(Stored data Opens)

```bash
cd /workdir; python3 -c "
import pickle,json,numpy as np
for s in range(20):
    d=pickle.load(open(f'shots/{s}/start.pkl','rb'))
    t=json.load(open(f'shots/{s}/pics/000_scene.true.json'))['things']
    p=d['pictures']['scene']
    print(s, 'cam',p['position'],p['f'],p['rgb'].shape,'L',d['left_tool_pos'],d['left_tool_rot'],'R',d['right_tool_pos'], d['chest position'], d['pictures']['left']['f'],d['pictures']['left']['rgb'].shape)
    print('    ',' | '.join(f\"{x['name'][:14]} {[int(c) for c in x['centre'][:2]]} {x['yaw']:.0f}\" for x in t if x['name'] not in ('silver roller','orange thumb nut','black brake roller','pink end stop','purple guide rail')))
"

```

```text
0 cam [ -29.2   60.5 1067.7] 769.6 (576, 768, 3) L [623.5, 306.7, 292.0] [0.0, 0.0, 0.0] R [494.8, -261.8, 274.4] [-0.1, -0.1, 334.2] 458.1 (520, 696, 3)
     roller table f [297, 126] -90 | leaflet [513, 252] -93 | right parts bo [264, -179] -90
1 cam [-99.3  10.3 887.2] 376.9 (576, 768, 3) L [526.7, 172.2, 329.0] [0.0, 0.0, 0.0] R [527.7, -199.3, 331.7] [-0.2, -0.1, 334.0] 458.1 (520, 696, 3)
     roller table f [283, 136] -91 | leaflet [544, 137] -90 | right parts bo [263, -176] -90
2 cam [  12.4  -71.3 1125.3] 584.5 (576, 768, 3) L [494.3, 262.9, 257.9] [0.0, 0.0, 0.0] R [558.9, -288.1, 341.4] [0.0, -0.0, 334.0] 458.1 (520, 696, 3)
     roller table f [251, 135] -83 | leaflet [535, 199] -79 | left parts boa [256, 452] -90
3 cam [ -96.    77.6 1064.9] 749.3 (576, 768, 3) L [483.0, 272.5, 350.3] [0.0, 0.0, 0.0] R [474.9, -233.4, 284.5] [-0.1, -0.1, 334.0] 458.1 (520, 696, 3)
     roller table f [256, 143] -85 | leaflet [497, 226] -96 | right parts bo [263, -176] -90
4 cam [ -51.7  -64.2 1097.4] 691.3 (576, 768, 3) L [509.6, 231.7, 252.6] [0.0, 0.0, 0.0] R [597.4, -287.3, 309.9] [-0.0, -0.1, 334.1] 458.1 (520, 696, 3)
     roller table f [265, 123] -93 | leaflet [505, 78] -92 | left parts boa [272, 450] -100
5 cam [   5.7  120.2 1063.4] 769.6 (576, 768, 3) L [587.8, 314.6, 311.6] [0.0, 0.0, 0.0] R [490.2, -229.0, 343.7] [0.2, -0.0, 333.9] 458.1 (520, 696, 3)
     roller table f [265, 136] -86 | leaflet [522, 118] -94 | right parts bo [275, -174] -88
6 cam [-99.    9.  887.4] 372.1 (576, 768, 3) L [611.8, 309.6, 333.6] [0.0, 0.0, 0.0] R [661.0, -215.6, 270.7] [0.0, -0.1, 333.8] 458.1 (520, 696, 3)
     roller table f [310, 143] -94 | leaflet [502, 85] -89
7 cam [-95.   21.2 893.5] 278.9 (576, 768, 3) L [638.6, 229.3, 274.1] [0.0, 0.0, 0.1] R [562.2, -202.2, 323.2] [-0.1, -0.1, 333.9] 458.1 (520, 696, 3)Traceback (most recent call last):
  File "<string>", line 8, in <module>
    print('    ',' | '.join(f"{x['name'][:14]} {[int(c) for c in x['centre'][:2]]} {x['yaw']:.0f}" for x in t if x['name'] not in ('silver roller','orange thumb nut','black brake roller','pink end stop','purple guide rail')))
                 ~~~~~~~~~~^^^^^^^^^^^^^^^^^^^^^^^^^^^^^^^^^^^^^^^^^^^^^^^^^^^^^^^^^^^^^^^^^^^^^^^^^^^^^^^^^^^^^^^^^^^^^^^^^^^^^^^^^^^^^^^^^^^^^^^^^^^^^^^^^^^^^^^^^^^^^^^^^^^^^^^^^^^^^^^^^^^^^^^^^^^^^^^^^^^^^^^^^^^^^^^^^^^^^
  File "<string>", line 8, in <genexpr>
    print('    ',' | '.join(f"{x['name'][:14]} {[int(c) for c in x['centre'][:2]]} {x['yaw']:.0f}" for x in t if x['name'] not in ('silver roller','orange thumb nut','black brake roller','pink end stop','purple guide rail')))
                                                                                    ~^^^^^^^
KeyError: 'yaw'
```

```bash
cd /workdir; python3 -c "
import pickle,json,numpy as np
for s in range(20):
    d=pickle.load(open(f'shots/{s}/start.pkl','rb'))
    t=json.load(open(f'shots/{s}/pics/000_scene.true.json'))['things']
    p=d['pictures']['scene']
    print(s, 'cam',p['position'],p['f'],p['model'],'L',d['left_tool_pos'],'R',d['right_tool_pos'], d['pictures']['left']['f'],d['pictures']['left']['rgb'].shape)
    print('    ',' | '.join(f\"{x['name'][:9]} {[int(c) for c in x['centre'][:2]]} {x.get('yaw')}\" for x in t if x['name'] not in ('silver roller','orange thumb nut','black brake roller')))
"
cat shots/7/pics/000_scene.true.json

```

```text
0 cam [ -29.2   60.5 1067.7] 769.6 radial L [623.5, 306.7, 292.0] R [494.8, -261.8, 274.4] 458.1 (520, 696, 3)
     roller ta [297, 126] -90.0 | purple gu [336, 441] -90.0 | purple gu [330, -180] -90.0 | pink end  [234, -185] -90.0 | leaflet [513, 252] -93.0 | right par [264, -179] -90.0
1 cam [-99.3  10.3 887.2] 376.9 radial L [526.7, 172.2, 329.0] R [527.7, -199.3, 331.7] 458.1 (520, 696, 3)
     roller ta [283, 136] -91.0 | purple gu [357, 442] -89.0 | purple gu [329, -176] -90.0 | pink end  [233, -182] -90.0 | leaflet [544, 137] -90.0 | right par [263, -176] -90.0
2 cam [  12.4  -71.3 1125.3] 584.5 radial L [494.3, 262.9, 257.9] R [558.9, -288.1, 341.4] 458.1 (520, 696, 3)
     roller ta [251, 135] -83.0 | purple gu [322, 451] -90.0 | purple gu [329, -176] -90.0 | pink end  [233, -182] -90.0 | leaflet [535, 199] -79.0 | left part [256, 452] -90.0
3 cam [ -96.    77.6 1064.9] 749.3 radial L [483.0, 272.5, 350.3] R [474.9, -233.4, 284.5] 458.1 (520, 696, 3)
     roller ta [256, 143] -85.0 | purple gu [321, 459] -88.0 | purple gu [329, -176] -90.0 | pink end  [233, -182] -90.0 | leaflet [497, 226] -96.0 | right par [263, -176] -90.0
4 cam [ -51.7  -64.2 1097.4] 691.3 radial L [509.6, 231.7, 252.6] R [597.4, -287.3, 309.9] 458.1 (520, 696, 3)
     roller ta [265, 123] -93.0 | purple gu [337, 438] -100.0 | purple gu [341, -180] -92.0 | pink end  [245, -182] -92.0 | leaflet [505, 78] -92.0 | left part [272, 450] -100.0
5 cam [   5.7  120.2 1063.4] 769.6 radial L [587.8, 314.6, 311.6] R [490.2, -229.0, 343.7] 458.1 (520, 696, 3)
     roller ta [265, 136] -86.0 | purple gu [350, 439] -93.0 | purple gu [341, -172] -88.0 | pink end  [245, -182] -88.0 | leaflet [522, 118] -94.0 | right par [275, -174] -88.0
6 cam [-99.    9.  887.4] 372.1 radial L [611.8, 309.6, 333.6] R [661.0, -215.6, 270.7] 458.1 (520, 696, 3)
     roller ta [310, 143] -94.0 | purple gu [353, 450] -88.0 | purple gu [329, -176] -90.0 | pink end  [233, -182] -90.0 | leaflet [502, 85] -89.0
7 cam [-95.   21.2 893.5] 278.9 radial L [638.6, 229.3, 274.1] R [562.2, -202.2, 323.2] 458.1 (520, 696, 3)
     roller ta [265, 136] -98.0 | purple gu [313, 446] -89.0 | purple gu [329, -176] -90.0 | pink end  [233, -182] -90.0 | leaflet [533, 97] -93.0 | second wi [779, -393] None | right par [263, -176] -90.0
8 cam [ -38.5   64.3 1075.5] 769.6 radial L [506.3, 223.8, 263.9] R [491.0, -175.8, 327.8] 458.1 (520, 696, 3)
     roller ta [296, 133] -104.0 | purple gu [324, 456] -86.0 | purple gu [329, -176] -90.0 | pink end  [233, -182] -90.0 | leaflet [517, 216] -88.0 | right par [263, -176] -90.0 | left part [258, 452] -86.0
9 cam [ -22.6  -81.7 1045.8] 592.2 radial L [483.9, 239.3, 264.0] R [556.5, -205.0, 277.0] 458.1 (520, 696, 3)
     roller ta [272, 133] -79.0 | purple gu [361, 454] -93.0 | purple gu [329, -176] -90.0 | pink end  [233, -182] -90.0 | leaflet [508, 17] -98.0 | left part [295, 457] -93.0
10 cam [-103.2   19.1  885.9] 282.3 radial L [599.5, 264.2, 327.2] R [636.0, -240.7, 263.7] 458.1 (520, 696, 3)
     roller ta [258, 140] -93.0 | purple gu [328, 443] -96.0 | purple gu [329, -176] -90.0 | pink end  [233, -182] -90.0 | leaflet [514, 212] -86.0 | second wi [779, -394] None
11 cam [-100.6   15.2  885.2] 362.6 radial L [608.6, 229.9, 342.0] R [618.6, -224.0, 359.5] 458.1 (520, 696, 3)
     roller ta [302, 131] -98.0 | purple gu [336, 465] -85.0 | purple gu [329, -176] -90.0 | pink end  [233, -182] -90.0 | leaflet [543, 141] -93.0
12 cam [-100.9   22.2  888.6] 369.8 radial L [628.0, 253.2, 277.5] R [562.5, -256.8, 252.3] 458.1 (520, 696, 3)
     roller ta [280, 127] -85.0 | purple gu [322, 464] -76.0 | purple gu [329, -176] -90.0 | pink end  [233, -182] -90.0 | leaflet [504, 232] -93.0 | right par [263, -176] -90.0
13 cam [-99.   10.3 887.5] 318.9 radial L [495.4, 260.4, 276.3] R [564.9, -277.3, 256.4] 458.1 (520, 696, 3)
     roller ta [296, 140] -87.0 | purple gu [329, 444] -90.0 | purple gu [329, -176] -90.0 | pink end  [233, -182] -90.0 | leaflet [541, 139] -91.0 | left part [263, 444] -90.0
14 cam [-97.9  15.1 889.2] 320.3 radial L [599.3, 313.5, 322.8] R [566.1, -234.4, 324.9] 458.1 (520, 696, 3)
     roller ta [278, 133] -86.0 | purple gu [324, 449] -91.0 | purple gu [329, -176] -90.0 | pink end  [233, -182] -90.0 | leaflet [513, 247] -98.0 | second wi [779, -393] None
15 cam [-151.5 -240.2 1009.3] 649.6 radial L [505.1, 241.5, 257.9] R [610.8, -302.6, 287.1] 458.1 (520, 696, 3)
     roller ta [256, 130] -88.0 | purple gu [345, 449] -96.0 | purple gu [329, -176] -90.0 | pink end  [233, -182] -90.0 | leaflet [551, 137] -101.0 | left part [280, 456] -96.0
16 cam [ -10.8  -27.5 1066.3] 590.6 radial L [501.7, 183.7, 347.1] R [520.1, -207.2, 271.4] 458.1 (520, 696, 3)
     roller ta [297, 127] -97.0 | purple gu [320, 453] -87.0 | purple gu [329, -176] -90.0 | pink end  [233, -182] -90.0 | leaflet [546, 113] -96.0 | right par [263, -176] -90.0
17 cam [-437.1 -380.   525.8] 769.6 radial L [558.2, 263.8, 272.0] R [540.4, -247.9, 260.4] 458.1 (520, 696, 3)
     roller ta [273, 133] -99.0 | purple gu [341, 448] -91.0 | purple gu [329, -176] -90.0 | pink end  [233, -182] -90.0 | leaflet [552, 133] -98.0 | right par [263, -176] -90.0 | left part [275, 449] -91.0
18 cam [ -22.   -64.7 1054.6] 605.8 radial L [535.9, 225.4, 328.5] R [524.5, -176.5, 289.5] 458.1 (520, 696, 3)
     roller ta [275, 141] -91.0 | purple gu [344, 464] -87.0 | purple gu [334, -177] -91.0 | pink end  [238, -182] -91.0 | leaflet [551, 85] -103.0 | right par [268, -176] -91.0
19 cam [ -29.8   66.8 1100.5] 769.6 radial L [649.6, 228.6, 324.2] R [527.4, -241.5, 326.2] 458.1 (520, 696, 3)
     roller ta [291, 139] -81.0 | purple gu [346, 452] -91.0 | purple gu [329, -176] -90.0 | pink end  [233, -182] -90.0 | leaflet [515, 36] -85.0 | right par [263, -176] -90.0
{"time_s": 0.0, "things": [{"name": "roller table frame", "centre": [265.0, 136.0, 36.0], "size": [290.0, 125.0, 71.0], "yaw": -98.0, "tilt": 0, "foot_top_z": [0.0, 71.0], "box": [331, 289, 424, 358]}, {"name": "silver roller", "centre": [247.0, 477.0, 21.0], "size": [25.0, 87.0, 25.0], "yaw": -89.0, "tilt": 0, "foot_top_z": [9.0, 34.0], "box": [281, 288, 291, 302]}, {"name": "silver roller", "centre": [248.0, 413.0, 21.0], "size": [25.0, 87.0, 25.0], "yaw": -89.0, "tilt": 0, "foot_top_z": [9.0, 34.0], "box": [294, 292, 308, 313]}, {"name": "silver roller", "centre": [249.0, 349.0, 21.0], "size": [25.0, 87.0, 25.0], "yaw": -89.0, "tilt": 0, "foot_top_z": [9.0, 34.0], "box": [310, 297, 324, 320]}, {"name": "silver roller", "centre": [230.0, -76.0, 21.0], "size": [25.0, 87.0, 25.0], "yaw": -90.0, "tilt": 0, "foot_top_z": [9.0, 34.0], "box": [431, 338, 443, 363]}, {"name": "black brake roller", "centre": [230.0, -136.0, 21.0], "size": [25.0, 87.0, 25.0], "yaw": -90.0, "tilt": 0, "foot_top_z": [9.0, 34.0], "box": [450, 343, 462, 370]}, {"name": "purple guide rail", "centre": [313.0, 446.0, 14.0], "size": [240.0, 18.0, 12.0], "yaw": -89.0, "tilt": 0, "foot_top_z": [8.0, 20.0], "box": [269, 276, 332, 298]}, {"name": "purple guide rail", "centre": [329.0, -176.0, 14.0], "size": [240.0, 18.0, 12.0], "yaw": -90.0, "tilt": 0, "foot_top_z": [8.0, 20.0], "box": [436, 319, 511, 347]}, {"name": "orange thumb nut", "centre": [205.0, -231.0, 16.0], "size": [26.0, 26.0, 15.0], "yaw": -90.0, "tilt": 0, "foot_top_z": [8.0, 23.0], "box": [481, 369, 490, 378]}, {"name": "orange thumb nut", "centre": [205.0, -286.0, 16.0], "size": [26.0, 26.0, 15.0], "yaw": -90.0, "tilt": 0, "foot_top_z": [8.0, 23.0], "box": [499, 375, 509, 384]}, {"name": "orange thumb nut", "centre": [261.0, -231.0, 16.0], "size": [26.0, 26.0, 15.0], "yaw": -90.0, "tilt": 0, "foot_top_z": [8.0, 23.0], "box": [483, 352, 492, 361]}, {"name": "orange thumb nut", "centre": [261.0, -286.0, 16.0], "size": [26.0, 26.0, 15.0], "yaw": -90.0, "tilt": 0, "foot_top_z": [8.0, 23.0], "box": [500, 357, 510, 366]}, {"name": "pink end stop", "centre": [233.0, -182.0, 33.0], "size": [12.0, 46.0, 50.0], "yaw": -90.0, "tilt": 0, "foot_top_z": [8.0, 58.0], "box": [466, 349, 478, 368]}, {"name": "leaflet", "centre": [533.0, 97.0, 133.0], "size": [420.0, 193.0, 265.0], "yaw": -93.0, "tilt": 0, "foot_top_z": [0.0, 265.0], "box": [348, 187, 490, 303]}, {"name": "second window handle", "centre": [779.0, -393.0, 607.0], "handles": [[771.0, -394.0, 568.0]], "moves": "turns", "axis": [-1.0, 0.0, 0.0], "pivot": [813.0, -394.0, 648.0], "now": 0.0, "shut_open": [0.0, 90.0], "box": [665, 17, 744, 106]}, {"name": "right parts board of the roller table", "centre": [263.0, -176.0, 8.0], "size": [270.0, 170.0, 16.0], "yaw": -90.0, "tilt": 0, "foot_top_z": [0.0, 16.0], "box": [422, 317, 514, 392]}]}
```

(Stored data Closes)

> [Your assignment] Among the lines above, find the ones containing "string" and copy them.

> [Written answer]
  File "<string>", line 8, in <module>
  File "<string>", line 8, in <genexpr>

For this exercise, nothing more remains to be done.